A large majority of Swedish people want a ban on mink farming. On May 10, the Parliamentary Environment and Agriculture Committee will take a decision on a number of motions on mink farming.
Will their elected representatives listen to the Swedish people?
On May 3, 2012 a documentary about mink farming that you can see at the following link:
was shown on Swedish television depicting a controversial business that had not only shocked many Swedes but showed also that some of the practices were contrary to the Swedish Animal Welfare act.

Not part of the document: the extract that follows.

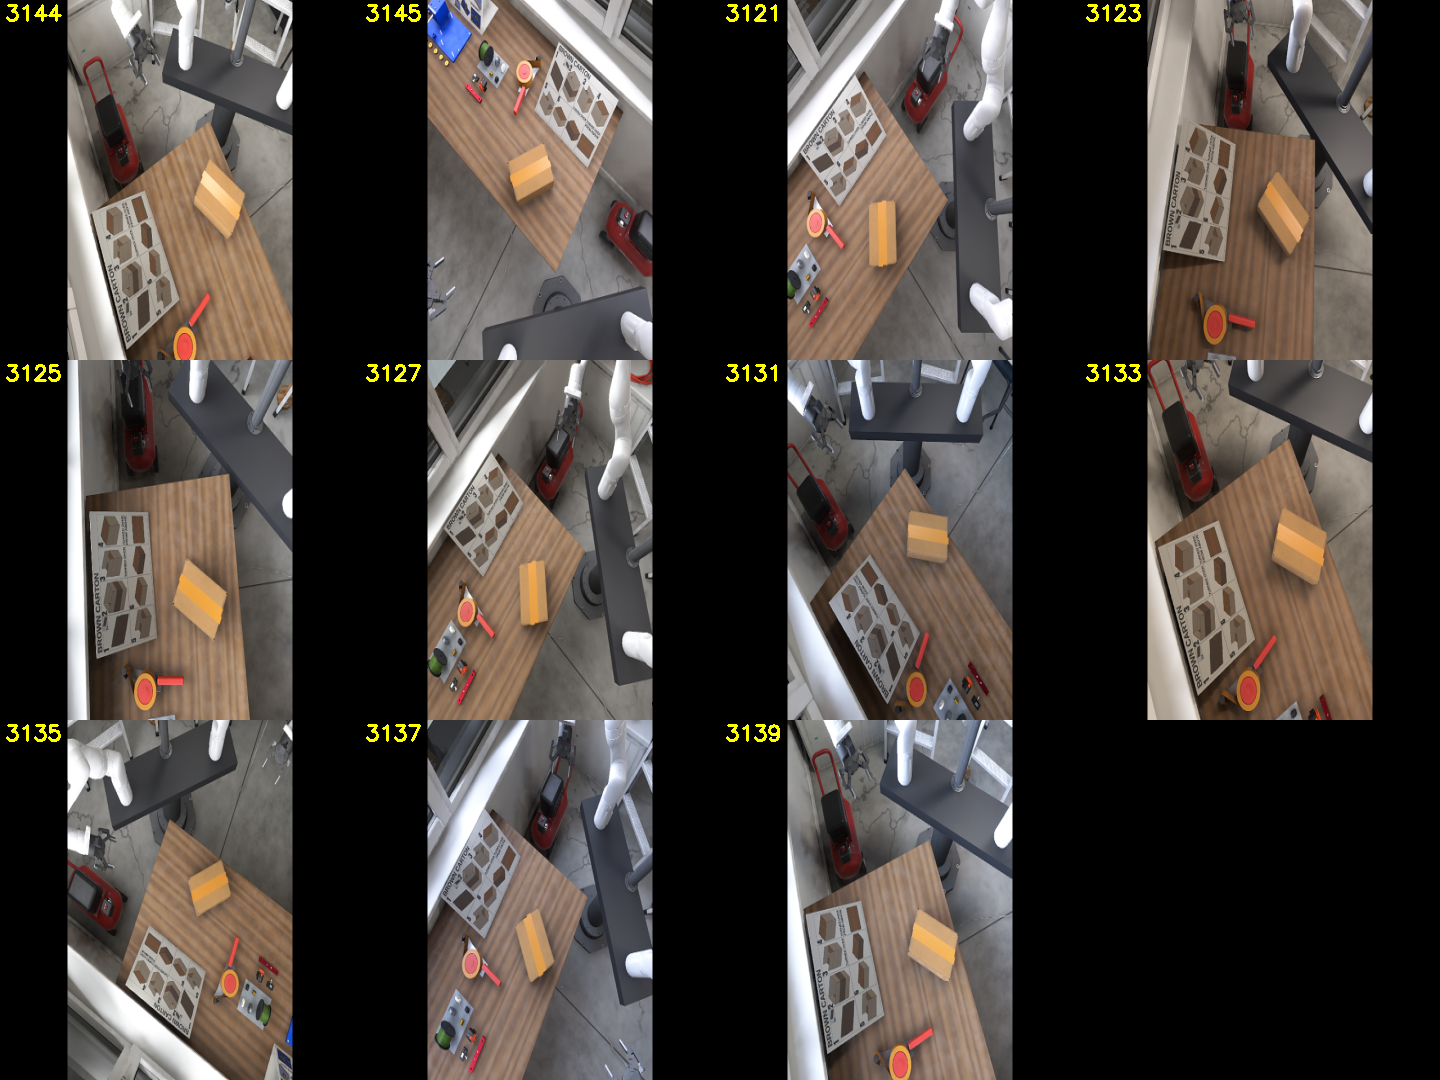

Details on our website: http://www.occupyforanimals.org/ban-fur-farms-in-sweden.html
Opinion polls from both 2011 and 2012 shows that seven out of ten Swedes want a ban on the breeding of minks in cages. That represents 6.5 million people. Only 18% of the Swedish people think that mink farms should be allowed.

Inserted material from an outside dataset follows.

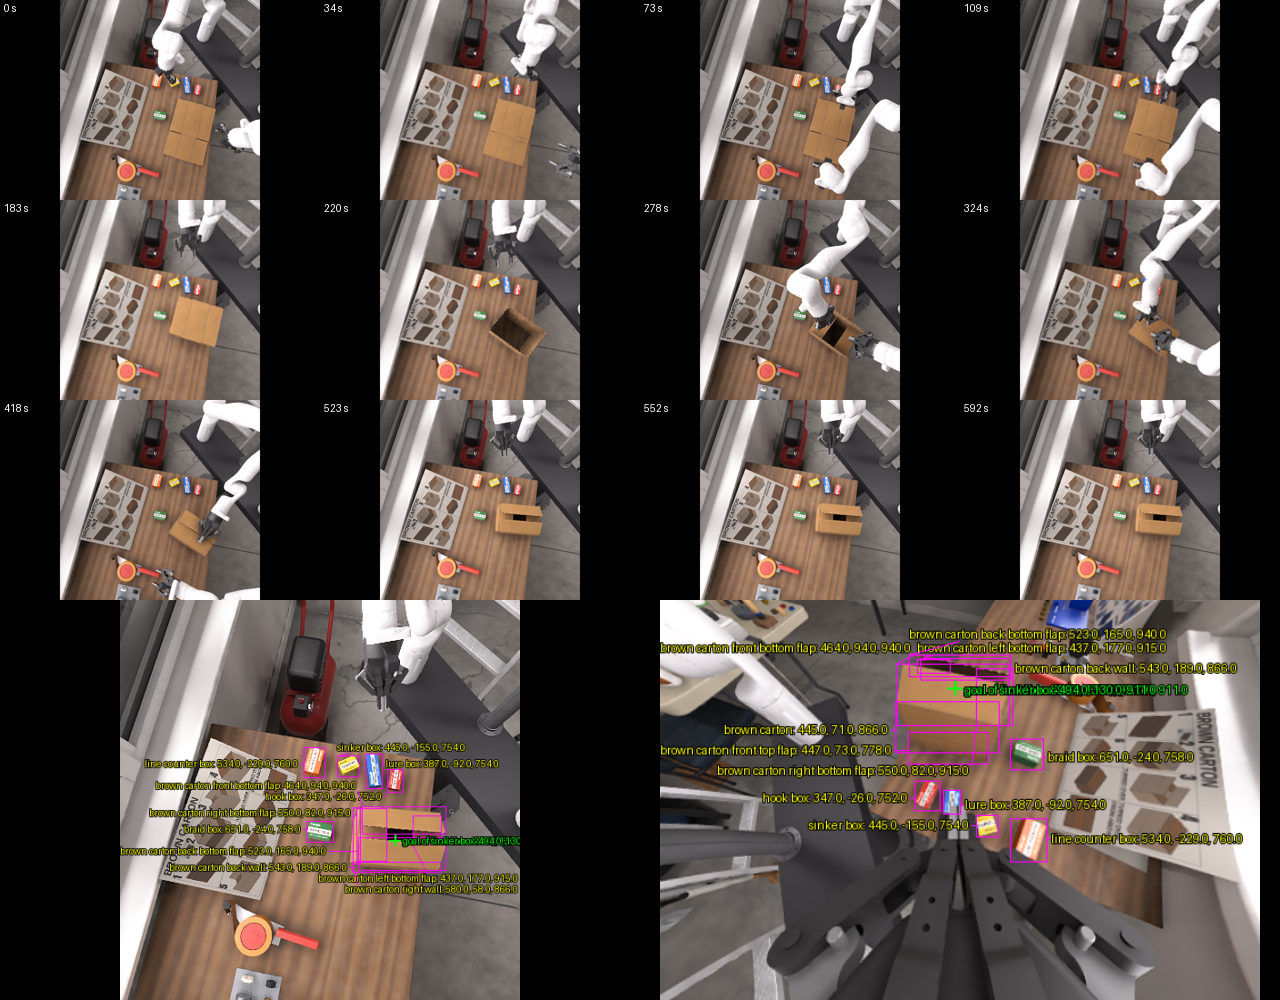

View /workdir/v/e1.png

On fur farms where minks live next to each other, often two or more together, in wire cages that are only a third of a square meter, it is common that they are hurting themselves and each other.
Studies on Swedish farms showed that 70-85% of the adult minks were performing stereotypic behaviours. This is a serious behavioural disorder and a clear sign that the animals are stressed and can not act naturally.
Minks are very active and solitary predators that in their natural habitat climb, dive and swim. An adult mink in the wild has a territory that always lie along a stream that can extend up to six kilometers. The mink catches his prey up to 70 percent in water and it swims daily, up to 250 meters. The animal rights report Fur Farms summarized some of the research done on mink and the research results show that there is currently no way to keep mink in cages that are compatible with the Swedish Animal Welfare Act.
Current Legislative proposals:
4 a § - Minks raised for fur production should be kept in such a way that their need to move, climb, practice their hunting behavior and engage in other chores as well as their need to periodically be alone can be satisfied. Minks will also have access to water to swim in. The Government, or authorized by the Government, the Board of Agriculture may issue further regulations on conditions for the keeping of mink for their fur.
This means that all fur farms in Sweden need to be shut down because no captivity can give the animals their natural needs.